The Denver center, in a report in the journal Annals of Emergency Medicine, has tallied 126 cases of apparent ibuprofen overdose resulting in seizures, slower than normal heartbeat, nausea, blurred vision, temporary cessation of breathing and kidney malfunction. All of the symptoms began within four hours of taking doses of ibuprofen greater than recommended by the manufacturer.

While deaths were reported in three cases, most were comparatively mild, but the poison center advised renewed caution about ibuprofen. Overdose levels necessary to bring on symptoms in adults were more unpredictable than in children. In adults, some comparatively small overdoses are enough to cause kidney failure.

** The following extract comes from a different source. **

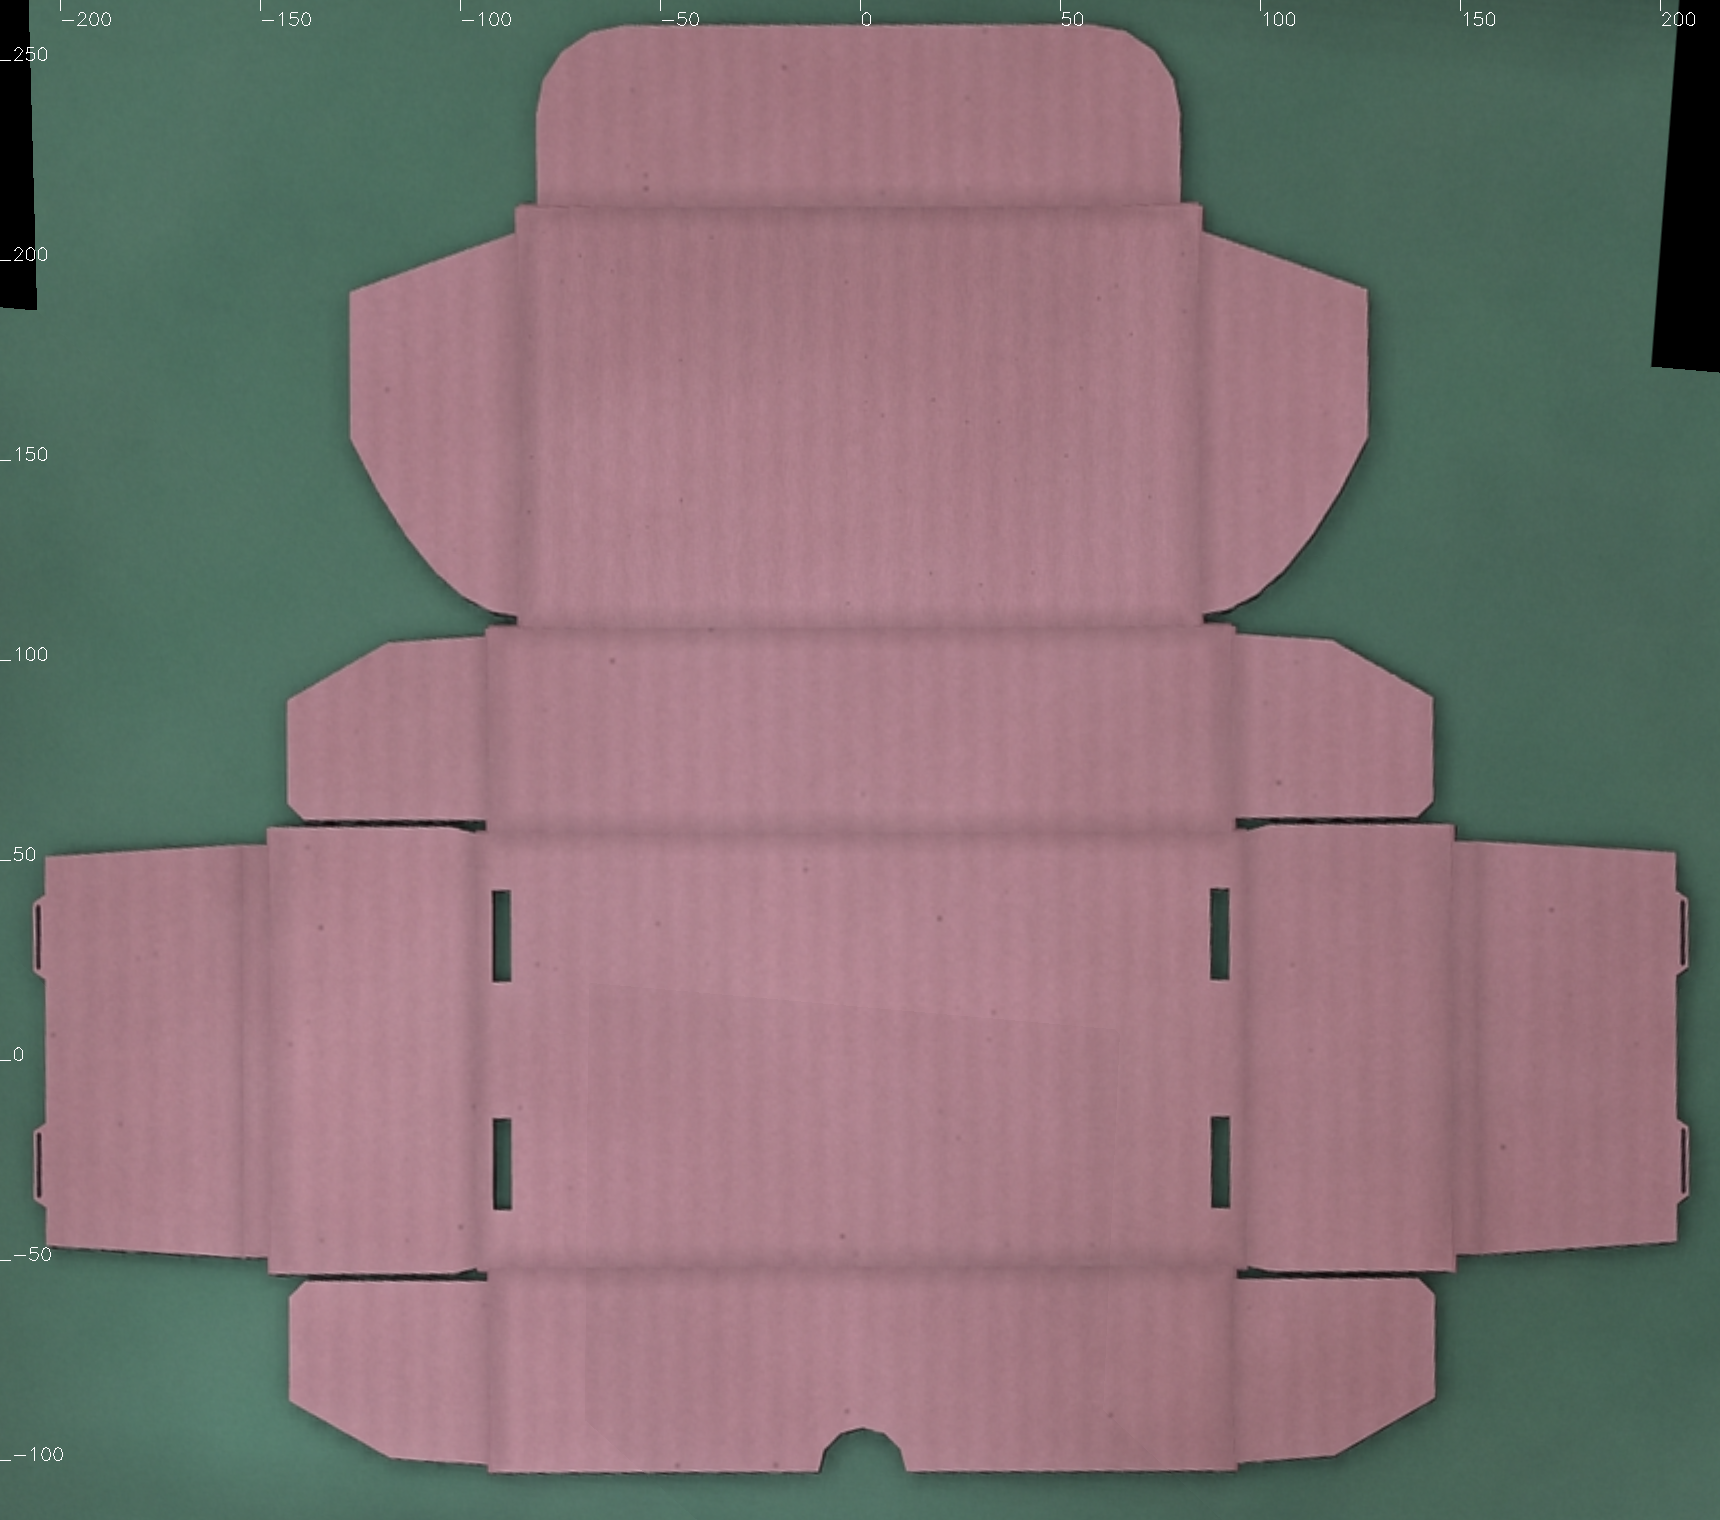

Tobacco addicts are continuing to kick their habits nationwide, but there continue to be striking regional patterns in the proportion of people smoking and the rate at which they are attempting to quit.

The Centers for Disease Control focused on smoking trends in 22 states that are participating in a new government program that gathers periodic survey data on behavioral health risk factors. Most surprising: Georgia recorded an increase in the proportion of people who smoke between the 1981-to-1983 period and 1985, with 5% more Georgians saying they used tobacco--bringing the state’s rate to 38%.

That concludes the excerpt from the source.